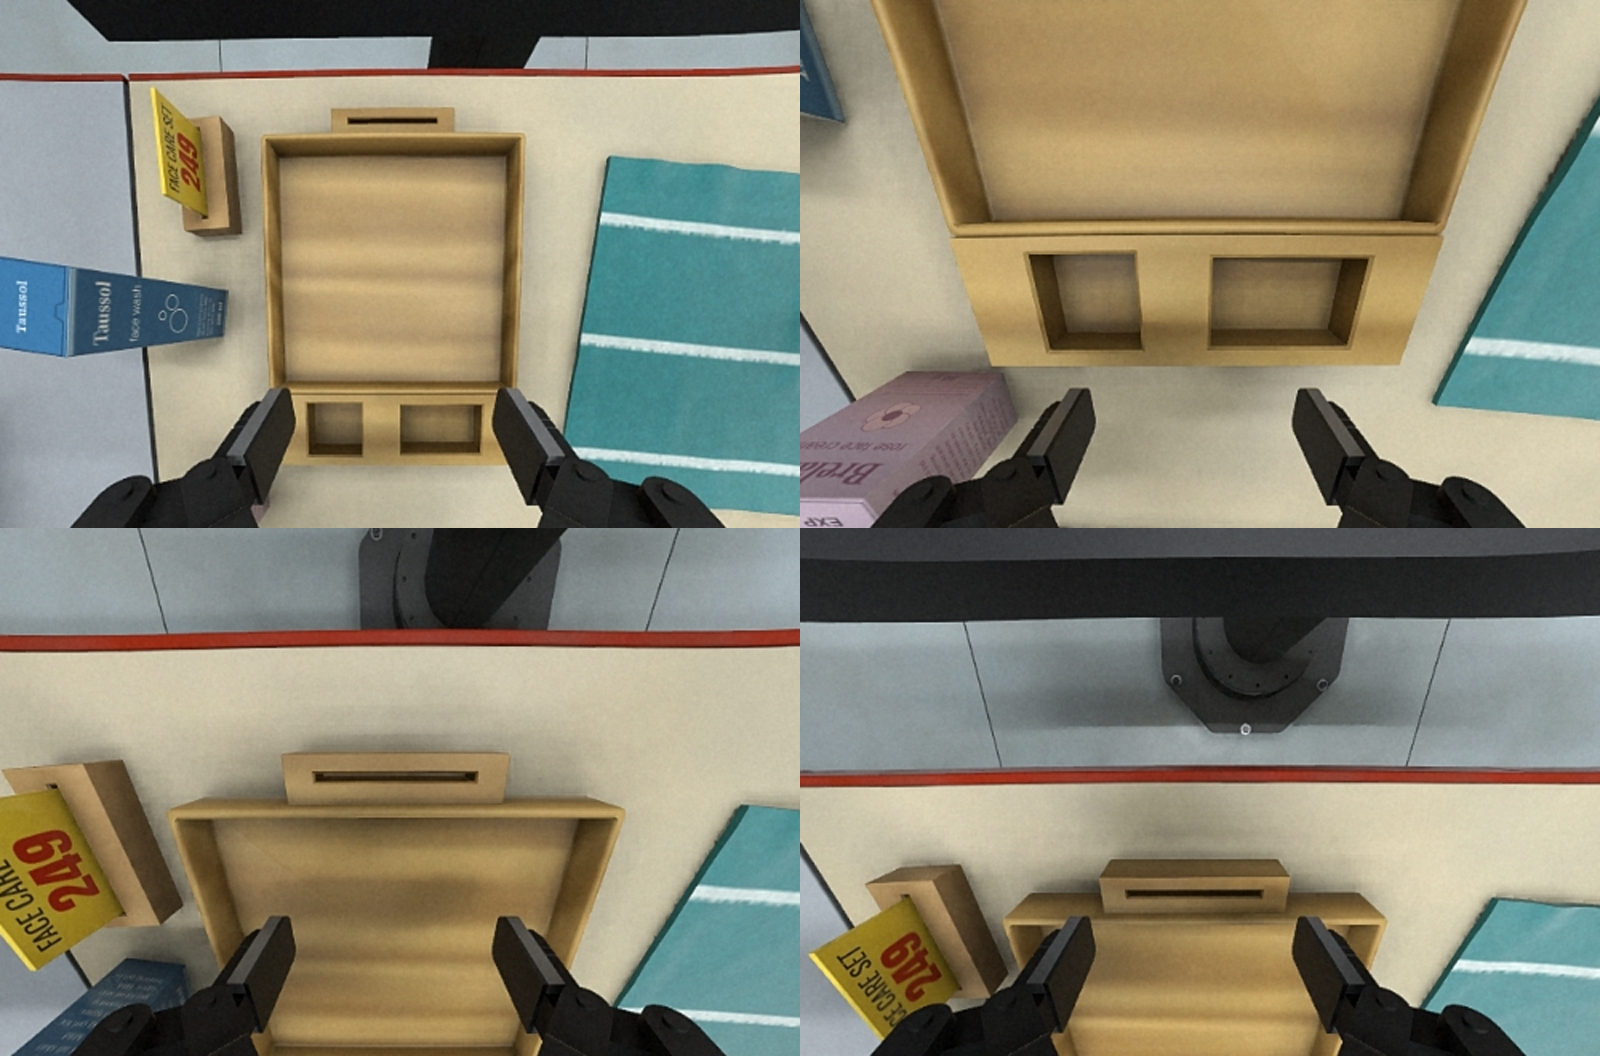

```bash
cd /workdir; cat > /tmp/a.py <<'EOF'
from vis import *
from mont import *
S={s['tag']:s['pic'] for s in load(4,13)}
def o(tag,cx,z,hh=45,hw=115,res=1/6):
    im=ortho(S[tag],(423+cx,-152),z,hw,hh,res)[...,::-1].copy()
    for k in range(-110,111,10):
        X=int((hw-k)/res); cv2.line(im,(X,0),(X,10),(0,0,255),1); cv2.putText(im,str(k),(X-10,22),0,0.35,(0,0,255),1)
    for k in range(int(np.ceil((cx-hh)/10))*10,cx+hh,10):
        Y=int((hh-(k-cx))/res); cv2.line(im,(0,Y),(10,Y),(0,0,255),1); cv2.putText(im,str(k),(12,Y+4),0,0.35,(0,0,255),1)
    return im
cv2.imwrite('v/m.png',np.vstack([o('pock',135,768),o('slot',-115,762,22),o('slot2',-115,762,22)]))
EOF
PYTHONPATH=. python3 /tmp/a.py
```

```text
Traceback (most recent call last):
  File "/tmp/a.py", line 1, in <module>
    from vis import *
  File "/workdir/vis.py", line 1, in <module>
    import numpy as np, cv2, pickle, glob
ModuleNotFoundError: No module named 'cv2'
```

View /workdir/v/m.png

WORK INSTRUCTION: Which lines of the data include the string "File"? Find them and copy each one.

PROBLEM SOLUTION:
  File "/tmp/a.py", line 1, in <module>
  File "/workdir/vis.py", line 1, in <module>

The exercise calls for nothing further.